Frieden bleibt für ein angstfreies Leben, für den Natur- und Klimaschutz fundamental.

 

"... Für mich ist noch klarer geworden, dass die größte Friedensdividende für fast alle Nationen in der rasch erhöhten Nutzung der erneuerbaren Energieträger liegt, weil die Sonne auf jedes Land scheint und der Wind an vielen Küsten recht zuverlässig bläst.

Eine weitere für alle gleichermaßen zugängliche Friedensdividende ist die Steigerung der Effizienz bei der Energie- und Ressourcennutzung, für die wir eine politisch stärkere Initiative brauchen."

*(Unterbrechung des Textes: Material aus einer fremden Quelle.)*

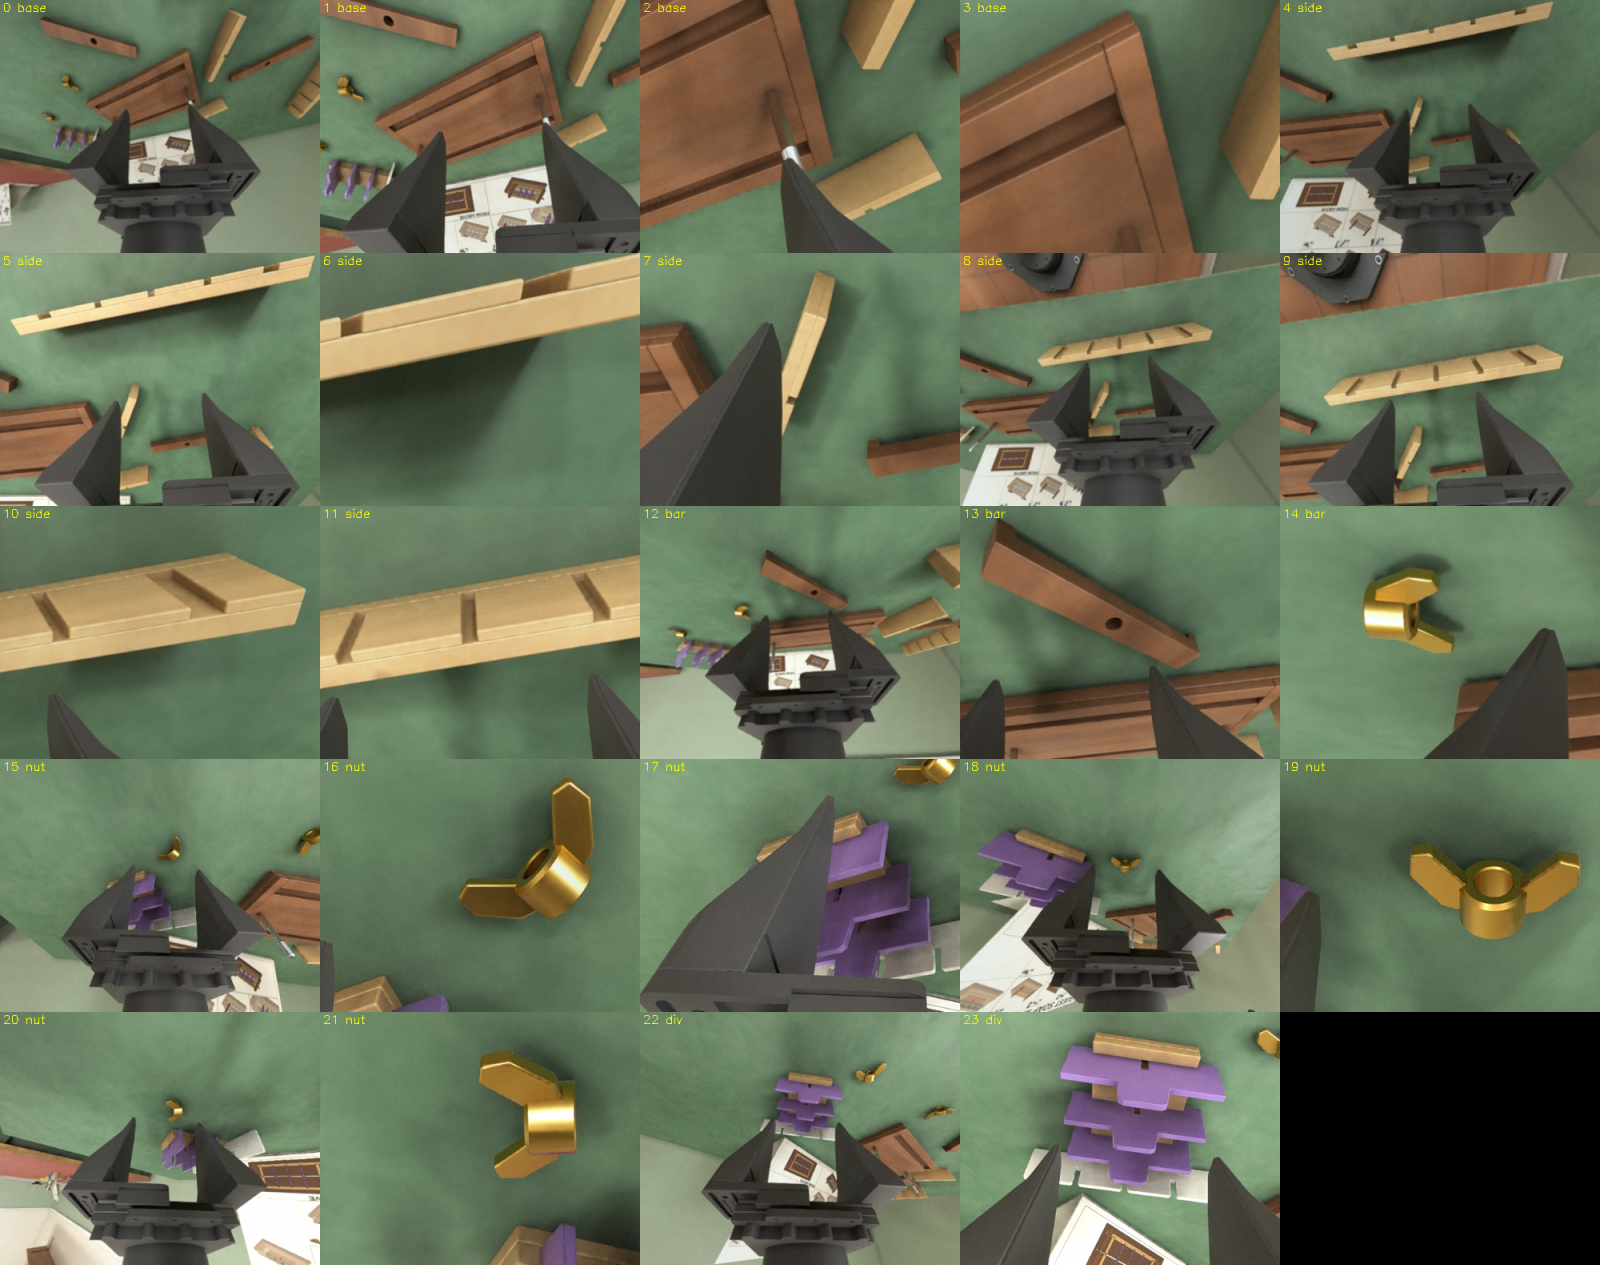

Zitat aus Interview von Jörg Staude mit Professor Hartmut Graßl, Physiker und Meteorologe in Klimareporter° vom 27.2.2022

Das ganze Interview hier

„Putins Angriff auf die Ukraine verurteilen wir scharf. Bundestag und Bundesregierung reagieren mit beachtlichem Handlungswillen. Das ist beeindruckend und richtig. Die große Herausforderung, Versorgungssicherheit künftig auch ohne russische Energieimporte zu gewährleisten, lässt sich nicht mit Rezepten aus der Vergangenheit lösen. Echte Unabhängigkeit schaffen nur naturverträgliche erneuerbare Energien - Wind und Sonne gehören schließlich niemandem. Außerdem sollten Staat, Wirtschaft und Bevölkerung Anstrengungen unternehmen den Energieverbrauch deutlich zu senken."

NABU-Präsident Jörg-Andreas Krüger

Anforderungen bei Natur- und Klimaschutz bleiben

„Putins Krieg gegen die Ukraine zeigt bitter auf, wie sehr politische Versäumnisse der Vergangenheit zu einem Sicherheitsproblem der Gegenwart geworden sind. Aufgrund dieser neuen, akuten Krise dürfen diealtenKrisen jedoch nicht weniger intensiv bearbeitet werden. Ein Teil der aktuell vorgetragenen Ideen hat sogar das Potenzial die Situation bei Natur und Klima dramatisch zu verschlechtern. Mehr denn je heißt es raus aus fossilen Energieträgern - schnell und konsequent. Eine ernsthaft geführte Debatte kommt an Energieeinsparungen nicht vorbei. Das Tempolimit gehört deshalb auf den Tisch, die staatliche Subvention von Sprit wieder in die Mottenkiste.“

NABU-Präsident Jörg-Andreas Krüger

Wir haben kein Flächenproblem, sondern ein Nutzungsproblem.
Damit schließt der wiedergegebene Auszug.